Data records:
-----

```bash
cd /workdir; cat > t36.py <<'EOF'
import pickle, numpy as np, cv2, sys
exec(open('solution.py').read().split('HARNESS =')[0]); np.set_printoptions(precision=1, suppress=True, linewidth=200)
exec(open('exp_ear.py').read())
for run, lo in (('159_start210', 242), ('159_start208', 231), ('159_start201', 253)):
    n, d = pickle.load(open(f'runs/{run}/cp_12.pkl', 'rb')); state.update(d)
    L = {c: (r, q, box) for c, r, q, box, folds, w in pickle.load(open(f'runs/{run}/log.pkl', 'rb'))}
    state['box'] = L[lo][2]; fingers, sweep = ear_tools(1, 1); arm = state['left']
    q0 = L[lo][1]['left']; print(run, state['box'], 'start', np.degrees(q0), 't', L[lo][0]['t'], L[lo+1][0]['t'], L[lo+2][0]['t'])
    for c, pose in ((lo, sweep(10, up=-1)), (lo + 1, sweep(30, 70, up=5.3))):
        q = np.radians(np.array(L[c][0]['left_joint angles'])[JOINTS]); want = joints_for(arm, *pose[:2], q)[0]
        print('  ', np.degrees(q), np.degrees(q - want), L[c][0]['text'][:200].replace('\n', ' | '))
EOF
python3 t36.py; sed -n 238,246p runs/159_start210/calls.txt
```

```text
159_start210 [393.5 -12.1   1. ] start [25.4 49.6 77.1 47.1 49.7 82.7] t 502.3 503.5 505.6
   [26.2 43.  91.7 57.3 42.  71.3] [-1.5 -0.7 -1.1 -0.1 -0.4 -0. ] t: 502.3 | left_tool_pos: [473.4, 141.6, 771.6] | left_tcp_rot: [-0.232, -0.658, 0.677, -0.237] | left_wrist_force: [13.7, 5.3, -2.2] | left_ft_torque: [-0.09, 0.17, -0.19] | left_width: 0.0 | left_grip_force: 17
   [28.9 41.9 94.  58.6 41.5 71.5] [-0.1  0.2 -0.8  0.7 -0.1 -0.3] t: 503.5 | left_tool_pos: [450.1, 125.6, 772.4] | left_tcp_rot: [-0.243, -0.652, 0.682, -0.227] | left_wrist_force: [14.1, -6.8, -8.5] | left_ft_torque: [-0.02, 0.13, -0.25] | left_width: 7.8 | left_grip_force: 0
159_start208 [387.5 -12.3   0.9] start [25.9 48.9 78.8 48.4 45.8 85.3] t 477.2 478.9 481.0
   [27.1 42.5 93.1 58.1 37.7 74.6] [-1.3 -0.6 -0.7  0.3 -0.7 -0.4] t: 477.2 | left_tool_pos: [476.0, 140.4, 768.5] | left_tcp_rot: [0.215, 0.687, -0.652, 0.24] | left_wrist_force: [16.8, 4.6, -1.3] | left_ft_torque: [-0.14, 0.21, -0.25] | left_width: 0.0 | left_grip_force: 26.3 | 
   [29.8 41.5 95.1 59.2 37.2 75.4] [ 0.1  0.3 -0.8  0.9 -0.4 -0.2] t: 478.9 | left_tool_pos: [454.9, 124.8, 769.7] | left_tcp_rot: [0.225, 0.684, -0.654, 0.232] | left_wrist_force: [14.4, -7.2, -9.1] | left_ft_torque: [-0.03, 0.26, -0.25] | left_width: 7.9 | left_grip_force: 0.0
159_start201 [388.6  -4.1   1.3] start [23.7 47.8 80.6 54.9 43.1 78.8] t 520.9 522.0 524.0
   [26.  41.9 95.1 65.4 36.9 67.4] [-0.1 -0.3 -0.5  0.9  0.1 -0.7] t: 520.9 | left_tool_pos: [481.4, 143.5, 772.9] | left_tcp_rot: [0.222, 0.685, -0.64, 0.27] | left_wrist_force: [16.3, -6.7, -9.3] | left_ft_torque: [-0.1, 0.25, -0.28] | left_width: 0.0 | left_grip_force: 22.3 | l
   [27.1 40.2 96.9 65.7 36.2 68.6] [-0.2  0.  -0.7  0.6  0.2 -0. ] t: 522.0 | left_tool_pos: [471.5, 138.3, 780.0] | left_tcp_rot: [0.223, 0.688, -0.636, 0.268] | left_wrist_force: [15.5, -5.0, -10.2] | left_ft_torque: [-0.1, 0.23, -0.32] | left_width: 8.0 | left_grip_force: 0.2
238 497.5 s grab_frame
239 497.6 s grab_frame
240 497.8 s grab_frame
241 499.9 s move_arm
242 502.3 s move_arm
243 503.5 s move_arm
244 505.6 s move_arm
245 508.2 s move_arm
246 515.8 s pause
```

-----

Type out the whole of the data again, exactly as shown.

```bash
cd /workdir; cat > t36.py <<'EOF'
import pickle, numpy as np, cv2, sys
exec(open('solution.py').read().split('HARNESS =')[0]); np.set_printoptions(precision=1, suppress=True, linewidth=200)
exec(open('exp_ear.py').read())
for run, lo in (('159_start210', 242), ('159_start208', 231), ('159_start201', 253)):
    n, d = pickle.load(open(f'runs/{run}/cp_12.pkl', 'rb')); state.update(d)
    L = {c: (r, q, box) for c, r, q, box, folds, w in pickle.load(open(f'runs/{run}/log.pkl', 'rb'))}
    state['box'] = L[lo][2]; fingers, sweep = ear_tools(1, 1); arm = state['left']
    q0 = L[lo][1]['left']; print(run, state['box'], 'start', np.degrees(q0), 't', L[lo][0]['t'], L[lo+1][0]['t'], L[lo+2][0]['t'])
    for c, pose in ((lo, sweep(10, up=-1)), (lo + 1, sweep(30, 70, up=5.3))):
        q = np.radians(np.array(L[c][0]['left_joint angles'])[JOINTS]); want = joints_for(arm, *pose[:2], q)[0]
        print('  ', np.degrees(q), np.degrees(q - want), L[c][0]['text'][:200].replace('\n', ' | '))
EOF
python3 t36.py; sed -n 238,246p runs/159_start210/calls.txt
```

```text
159_start210 [393.5 -12.1   1. ] start [25.4 49.6 77.1 47.1 49.7 82.7] t 502.3 503.5 505.6
   [26.2 43.  91.7 57.3 42.  71.3] [-1.5 -0.7 -1.1 -0.1 -0.4 -0. ] t: 502.3 | left_tool_pos: [473.4, 141.6, 771.6] | left_tcp_rot: [-0.232, -0.658, 0.677, -0.237] | left_wrist_force: [13.7, 5.3, -2.2] | left_ft_torque: [-0.09, 0.17, -0.19] | left_width: 0.0 | left_grip_force: 17
   [28.9 41.9 94.  58.6 41.5 71.5] [-0.1  0.2 -0.8  0.7 -0.1 -0.3] t: 503.5 | left_tool_pos: [450.1, 125.6, 772.4] | left_tcp_rot: [-0.243, -0.652, 0.682, -0.227] | left_wrist_force: [14.1, -6.8, -8.5] | left_ft_torque: [-0.02, 0.13, -0.25] | left_width: 7.8 | left_grip_force: 0
159_start208 [387.5 -12.3   0.9] start [25.9 48.9 78.8 48.4 45.8 85.3] t 477.2 478.9 481.0
   [27.1 42.5 93.1 58.1 37.7 74.6] [-1.3 -0.6 -0.7  0.3 -0.7 -0.4] t: 477.2 | left_tool_pos: [476.0, 140.4, 768.5] | left_tcp_rot: [0.215, 0.687, -0.652, 0.24] | left_wrist_force: [16.8, 4.6, -1.3] | left_ft_torque: [-0.14, 0.21, -0.25] | left_width: 0.0 | left_grip_force: 26.3 | 
   [29.8 41.5 95.1 59.2 37.2 75.4] [ 0.1  0.3 -0.8  0.9 -0.4 -0.2] t: 478.9 | left_tool_pos: [454.9, 124.8, 769.7] | left_tcp_rot: [0.225, 0.684, -0.654, 0.232] | left_wrist_force: [14.4, -7.2, -9.1] | left_ft_torque: [-0.03, 0.26, -0.25] | left_width: 7.9 | left_grip_force: 0.0
159_start201 [388.6  -4.1   1.3] start [23.7 47.8 80.6 54.9 43.1 78.8] t 520.9 522.0 524.0
   [26.  41.9 95.1 65.4 36.9 67.4] [-0.1 -0.3 -0.5  0.9  0.1 -0.7] t: 520.9 | left_tool_pos: [481.4, 143.5, 772.9] | left_tcp_rot: [0.222, 0.685, -0.64, 0.27] | left_wrist_force: [16.3, -6.7, -9.3] | left_ft_torque: [-0.1, 0.25, -0.28] | left_width: 0.0 | left_grip_force: 22.3 | l
   [27.1 40.2 96.9 65.7 36.2 68.6] [-0.2  0.  -0.7  0.6  0.2 -0. ] t: 522.0 | left_tool_pos: [471.5, 138.3, 780.0] | left_tcp_rot: [0.223, 0.688, -0.636, 0.268] | left_wrist_force: [15.5, -5.0, -10.2] | left_ft_torque: [-0.1, 0.23, -0.32] | left_width: 8.0 | left_grip_force: 0.2
238 497.5 s grab_frame
239 497.6 s grab_frame
240 497.8 s grab_frame
241 499.9 s move_arm
242 502.3 s move_arm
243 503.5 s move_arm
244 505.6 s move_arm
245 508.2 s move_arm
246 515.8 s pause
```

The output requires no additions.